To solve the equation sin(p/2-x) = sin(-p/4), we can use the trigonometric identity sin(-x) = -sin(x).
So sin(p/2-x) = -sin(p/4)
We know that sin(p/2 - x) = sin(p/2)cos(x) - cos(p/2)sin(x) by using the sum and difference formula.

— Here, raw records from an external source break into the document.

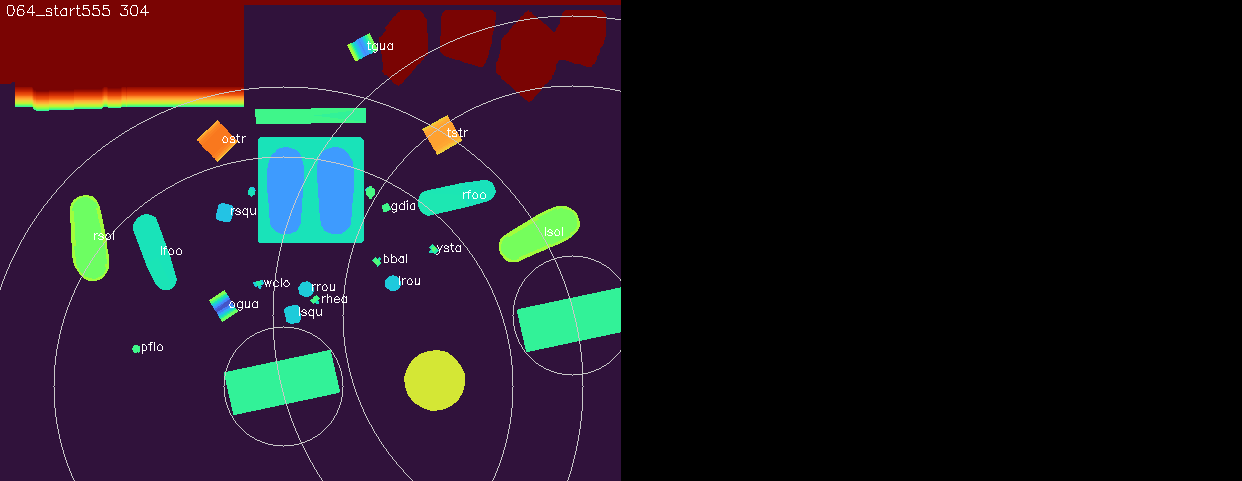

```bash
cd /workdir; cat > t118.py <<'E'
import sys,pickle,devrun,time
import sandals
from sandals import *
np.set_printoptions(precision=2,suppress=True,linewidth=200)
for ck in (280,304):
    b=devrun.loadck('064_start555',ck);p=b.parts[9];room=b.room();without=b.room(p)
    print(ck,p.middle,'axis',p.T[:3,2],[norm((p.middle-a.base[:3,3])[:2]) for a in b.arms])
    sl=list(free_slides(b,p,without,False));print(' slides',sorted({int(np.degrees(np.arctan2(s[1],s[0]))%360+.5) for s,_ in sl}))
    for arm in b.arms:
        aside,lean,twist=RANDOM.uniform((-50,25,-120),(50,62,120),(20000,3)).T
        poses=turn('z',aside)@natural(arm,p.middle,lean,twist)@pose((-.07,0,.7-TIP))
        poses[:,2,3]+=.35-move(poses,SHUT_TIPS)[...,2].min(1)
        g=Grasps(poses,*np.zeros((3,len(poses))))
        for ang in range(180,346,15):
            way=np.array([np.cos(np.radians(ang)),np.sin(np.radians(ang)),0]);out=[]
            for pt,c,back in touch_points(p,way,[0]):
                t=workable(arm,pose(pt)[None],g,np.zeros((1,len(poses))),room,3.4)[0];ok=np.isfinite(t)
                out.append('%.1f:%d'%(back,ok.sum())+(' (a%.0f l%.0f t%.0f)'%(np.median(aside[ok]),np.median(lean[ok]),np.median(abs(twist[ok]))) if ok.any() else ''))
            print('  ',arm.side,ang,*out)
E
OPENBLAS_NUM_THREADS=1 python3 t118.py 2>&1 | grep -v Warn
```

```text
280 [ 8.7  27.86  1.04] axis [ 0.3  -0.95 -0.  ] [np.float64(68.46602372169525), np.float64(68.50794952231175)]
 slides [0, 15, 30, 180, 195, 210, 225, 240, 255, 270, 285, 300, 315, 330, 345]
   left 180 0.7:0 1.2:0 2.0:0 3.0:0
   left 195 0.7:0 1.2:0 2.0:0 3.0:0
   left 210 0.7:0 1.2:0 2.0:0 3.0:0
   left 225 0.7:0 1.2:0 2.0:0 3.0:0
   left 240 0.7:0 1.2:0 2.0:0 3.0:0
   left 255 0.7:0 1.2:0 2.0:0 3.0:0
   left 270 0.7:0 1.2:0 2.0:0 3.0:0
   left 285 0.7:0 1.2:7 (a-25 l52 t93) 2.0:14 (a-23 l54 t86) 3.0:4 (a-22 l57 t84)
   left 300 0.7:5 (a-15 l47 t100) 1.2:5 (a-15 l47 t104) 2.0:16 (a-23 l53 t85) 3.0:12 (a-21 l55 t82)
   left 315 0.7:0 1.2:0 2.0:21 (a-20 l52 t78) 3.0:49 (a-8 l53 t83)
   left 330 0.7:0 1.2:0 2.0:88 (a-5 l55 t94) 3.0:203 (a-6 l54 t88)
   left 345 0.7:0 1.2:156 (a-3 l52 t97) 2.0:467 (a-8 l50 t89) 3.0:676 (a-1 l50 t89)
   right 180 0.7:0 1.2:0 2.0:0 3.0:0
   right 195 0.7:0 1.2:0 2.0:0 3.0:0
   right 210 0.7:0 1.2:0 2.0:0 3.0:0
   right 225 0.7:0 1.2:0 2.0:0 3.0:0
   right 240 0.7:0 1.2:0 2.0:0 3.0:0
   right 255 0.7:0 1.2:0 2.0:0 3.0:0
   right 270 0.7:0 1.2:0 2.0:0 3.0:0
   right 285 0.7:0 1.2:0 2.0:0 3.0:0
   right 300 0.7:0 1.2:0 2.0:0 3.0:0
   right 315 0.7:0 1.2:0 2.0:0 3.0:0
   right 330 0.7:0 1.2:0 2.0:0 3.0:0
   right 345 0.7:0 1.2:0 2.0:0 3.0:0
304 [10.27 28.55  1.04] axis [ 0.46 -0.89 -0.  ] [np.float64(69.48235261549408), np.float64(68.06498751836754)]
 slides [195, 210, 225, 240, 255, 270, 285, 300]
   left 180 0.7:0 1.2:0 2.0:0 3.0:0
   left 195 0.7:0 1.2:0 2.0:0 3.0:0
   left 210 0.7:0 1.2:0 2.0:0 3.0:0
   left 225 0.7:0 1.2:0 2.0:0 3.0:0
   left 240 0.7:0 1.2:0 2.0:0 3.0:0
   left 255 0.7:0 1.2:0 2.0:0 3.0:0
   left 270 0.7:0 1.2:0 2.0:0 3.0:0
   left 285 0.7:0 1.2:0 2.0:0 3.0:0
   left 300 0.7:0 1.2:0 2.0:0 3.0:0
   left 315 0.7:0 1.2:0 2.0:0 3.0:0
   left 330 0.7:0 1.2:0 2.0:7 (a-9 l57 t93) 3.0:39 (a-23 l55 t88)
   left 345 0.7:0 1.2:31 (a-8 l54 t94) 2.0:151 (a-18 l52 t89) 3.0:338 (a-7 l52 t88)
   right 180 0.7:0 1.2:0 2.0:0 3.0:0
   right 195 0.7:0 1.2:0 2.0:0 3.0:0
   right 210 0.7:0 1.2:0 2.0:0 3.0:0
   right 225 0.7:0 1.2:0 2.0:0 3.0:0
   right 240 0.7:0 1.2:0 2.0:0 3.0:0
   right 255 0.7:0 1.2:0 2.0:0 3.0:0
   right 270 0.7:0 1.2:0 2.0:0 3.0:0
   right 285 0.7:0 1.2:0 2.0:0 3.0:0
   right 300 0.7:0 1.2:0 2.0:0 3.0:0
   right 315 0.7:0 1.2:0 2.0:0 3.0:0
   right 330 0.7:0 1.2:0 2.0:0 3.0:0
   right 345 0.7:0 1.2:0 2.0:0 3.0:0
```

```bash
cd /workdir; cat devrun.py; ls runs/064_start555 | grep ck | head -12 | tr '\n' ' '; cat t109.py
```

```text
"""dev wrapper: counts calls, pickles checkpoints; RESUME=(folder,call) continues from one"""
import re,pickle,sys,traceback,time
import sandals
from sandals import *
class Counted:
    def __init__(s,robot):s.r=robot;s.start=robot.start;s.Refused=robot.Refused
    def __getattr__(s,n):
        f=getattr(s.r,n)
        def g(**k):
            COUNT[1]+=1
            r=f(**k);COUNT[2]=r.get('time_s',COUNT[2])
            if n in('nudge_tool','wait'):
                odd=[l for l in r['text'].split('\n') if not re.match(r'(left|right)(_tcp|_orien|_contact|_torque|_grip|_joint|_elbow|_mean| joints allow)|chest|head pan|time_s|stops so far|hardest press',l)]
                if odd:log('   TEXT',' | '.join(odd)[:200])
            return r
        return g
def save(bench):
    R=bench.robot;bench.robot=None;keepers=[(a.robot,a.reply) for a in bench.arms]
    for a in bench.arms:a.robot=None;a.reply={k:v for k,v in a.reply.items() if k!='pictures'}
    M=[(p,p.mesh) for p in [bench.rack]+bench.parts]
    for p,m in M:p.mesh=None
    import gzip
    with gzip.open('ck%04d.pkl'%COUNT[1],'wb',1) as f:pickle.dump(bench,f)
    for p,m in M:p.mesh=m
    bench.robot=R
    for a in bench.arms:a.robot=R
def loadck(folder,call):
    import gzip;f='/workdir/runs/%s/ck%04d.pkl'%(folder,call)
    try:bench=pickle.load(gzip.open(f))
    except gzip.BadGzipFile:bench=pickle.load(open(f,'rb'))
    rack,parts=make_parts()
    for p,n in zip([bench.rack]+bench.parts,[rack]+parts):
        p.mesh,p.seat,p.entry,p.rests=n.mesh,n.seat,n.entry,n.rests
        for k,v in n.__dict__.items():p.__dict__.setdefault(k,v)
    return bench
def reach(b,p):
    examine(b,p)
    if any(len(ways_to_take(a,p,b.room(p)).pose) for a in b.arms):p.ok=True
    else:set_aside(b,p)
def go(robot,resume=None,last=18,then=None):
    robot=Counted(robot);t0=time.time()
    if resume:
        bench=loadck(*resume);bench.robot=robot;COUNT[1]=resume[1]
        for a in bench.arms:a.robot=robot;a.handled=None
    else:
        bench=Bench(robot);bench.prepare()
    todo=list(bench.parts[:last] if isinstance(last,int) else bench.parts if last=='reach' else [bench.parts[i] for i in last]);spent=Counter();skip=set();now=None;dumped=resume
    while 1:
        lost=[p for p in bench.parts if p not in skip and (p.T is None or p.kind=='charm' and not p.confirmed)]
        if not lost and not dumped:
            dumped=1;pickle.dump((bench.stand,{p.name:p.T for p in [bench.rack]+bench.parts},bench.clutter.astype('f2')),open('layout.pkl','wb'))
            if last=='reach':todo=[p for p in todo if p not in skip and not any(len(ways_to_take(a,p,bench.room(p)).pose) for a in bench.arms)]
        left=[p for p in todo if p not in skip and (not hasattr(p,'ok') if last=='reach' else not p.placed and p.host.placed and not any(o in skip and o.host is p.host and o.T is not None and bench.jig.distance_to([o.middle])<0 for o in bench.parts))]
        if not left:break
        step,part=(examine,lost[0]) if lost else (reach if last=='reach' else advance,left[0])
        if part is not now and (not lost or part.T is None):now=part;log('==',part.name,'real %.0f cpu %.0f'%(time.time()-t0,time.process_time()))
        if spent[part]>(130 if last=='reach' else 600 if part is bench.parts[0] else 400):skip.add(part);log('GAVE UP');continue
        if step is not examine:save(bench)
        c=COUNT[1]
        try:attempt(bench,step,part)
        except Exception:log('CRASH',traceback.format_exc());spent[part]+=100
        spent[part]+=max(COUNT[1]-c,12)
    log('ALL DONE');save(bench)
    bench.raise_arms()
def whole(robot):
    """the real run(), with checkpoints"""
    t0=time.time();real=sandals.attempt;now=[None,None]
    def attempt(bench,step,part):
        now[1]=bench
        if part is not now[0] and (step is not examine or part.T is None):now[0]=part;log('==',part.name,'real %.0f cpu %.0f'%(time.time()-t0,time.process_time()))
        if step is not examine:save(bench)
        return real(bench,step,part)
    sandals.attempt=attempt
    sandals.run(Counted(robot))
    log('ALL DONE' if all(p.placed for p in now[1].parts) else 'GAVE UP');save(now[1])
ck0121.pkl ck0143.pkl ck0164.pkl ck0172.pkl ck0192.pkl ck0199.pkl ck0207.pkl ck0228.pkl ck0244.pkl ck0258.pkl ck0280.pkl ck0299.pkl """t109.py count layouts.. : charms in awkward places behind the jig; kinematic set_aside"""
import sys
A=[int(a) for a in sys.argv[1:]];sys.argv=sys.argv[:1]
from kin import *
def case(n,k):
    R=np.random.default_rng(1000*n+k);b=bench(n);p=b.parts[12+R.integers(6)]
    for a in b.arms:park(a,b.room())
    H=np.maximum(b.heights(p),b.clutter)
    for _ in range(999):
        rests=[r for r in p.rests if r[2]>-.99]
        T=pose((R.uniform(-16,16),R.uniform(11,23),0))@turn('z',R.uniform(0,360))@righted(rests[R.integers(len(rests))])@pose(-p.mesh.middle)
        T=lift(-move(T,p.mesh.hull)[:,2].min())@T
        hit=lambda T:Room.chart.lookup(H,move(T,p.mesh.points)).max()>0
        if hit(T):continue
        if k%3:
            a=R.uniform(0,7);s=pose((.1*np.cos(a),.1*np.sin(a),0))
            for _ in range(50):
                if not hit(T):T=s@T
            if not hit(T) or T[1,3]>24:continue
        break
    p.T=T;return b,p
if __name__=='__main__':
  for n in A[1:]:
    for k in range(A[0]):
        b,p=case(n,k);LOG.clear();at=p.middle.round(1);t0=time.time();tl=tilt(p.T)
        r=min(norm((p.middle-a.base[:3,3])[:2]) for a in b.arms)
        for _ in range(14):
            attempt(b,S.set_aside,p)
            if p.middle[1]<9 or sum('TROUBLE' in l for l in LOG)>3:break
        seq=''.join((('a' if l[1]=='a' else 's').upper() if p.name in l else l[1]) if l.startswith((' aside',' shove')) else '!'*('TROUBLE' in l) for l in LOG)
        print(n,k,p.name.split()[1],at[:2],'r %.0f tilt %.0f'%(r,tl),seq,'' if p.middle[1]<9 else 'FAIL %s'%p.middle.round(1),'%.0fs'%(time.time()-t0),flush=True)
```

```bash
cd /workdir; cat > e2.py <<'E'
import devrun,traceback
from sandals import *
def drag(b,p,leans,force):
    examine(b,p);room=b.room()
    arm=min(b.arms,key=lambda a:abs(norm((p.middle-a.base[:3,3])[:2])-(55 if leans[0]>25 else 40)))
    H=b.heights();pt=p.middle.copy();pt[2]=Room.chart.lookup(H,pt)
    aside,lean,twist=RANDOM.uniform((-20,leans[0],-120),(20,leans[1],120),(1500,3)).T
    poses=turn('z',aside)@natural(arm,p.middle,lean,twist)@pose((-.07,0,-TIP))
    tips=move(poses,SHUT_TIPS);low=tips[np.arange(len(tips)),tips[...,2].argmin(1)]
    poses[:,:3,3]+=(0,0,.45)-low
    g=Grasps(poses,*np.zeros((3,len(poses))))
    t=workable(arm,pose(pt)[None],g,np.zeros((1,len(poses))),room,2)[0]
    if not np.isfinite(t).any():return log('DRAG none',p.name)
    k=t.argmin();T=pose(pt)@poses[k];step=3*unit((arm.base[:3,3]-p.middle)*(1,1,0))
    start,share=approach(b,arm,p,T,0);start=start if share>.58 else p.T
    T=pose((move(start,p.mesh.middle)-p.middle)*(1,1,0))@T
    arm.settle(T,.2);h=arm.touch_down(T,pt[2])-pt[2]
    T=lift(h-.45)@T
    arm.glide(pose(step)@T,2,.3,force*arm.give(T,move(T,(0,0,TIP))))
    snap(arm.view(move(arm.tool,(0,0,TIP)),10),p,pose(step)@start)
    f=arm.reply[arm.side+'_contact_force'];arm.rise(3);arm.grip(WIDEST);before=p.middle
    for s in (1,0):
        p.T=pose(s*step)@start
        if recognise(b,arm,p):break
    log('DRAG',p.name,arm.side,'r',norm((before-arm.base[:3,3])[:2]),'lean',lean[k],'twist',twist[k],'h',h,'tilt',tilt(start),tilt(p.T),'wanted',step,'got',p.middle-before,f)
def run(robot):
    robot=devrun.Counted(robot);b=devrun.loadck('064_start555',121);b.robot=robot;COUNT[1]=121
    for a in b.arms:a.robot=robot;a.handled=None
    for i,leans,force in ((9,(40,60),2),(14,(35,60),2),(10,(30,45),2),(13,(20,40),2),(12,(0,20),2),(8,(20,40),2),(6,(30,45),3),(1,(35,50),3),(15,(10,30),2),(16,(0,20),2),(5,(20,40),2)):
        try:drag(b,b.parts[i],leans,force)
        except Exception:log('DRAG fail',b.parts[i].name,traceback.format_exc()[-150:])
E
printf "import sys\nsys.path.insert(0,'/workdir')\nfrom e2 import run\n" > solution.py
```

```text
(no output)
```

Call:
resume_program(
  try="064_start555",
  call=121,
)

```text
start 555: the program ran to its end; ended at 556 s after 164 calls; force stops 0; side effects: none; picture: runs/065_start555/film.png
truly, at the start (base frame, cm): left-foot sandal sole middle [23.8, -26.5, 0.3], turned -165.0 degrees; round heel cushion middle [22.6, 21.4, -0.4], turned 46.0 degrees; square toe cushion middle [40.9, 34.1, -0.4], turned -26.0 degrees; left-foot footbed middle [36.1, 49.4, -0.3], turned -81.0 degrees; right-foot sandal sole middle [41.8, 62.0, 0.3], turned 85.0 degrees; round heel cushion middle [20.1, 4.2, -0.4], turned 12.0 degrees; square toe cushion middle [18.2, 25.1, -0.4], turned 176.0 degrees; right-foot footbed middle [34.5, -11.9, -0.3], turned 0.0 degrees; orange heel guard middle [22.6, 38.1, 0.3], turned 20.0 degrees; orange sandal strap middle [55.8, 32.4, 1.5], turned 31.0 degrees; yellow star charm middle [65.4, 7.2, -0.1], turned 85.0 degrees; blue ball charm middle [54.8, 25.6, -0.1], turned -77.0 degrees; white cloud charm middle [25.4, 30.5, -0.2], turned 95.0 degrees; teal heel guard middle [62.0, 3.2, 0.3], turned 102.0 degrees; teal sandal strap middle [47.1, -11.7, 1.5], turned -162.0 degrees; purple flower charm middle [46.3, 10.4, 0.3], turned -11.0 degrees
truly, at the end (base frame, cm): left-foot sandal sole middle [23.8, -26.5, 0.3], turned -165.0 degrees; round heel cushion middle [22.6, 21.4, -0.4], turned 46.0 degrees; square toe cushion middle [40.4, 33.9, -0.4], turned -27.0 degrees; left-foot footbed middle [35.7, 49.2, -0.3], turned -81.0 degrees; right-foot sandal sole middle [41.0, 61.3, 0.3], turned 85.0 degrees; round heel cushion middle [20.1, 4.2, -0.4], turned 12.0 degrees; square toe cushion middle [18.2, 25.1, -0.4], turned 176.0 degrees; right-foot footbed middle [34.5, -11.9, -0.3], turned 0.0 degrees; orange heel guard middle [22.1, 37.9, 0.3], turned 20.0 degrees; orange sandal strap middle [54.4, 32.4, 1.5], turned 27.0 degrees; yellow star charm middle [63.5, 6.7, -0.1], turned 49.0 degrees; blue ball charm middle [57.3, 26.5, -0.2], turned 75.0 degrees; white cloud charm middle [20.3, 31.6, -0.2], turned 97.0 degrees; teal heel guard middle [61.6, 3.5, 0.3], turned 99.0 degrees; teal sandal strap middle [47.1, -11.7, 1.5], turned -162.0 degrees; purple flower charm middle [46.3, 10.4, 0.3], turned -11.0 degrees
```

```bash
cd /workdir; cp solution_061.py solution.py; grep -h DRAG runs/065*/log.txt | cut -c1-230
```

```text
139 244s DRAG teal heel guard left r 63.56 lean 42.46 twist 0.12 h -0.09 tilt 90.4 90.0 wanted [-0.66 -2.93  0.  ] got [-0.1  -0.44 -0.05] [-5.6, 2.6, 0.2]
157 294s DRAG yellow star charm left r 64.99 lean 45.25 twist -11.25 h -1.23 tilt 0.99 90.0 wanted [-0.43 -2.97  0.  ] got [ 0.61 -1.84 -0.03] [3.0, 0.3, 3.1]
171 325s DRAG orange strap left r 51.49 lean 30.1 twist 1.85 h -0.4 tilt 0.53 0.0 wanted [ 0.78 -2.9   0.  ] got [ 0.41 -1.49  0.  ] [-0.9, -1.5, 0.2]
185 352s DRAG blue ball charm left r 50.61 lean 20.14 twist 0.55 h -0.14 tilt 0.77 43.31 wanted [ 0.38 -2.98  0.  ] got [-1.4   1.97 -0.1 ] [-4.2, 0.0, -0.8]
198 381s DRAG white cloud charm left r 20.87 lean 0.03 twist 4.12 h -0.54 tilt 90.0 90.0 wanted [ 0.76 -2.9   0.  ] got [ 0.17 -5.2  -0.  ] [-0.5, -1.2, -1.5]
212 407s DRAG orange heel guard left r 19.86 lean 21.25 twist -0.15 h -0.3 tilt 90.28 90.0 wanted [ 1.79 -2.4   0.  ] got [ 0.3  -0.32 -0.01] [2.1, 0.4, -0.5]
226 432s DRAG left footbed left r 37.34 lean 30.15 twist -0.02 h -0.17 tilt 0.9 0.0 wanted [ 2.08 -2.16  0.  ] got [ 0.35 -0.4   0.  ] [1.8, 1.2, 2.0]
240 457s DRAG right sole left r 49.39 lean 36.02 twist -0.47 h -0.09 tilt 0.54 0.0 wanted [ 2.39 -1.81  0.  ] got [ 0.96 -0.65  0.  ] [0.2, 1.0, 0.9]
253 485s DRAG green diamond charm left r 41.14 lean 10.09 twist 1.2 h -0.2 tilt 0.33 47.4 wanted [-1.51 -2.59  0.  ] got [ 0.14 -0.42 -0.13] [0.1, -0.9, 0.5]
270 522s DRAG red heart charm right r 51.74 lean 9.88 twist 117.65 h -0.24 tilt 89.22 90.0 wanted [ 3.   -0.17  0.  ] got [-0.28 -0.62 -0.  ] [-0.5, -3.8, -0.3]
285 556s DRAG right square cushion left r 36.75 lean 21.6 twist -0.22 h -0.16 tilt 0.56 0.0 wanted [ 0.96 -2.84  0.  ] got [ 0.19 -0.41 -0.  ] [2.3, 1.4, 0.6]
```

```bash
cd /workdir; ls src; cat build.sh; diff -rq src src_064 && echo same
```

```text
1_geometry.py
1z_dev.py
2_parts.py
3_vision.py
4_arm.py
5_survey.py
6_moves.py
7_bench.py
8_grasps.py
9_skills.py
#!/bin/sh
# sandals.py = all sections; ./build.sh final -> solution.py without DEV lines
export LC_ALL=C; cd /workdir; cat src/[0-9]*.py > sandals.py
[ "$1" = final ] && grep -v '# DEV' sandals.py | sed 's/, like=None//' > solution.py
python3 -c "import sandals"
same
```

sin(p/2 - x) = 1cos(x) - 0sin(x) = cos(x)
Now, we have cos(x) = -sin(p/4)
We know that sin(p/4) = sqrt(2)/2
Therefore, cos(x) = -sqrt(2)/2
Now, to solve 2cos(p/2-x) = √2:
We substitute cos(p/2-x) = -sqrt(2)/2 into the equation:
2*(-sqrt(2)/2) = √2
This simplifies to:
-√2 = √2
Since this is not true, the given equation has no solution.
To solve the equation sin(p/2-x) = sin(-p/4), we can use the trigonometric identity sin(-x) = -sin(x).
So sin(p/2-x) = -sin(p/4)
We know that sin(p/2 - x) = sin(p/2)cos(x) - cos(p/2)sin(x) by using the sum and difference formula.
sin(p/2 - x) = 1cos(x) - 0sin(x) = cos(x)
Now, we have cos(x) = -sin(p/4)
We know that sin(p/4) = sqrt(2)/2
Therefore, cos(x) = -sqrt(2)/2
Now, to solve 2cos(p/2-x) = √2:
We substitute cos(p/2-x) = -sqrt(2)/2 into the equation:
2*(-sqrt(2)/2) = √2
This simplifies to:
-√2 = √2
Since this is not true, the given equation has no solution.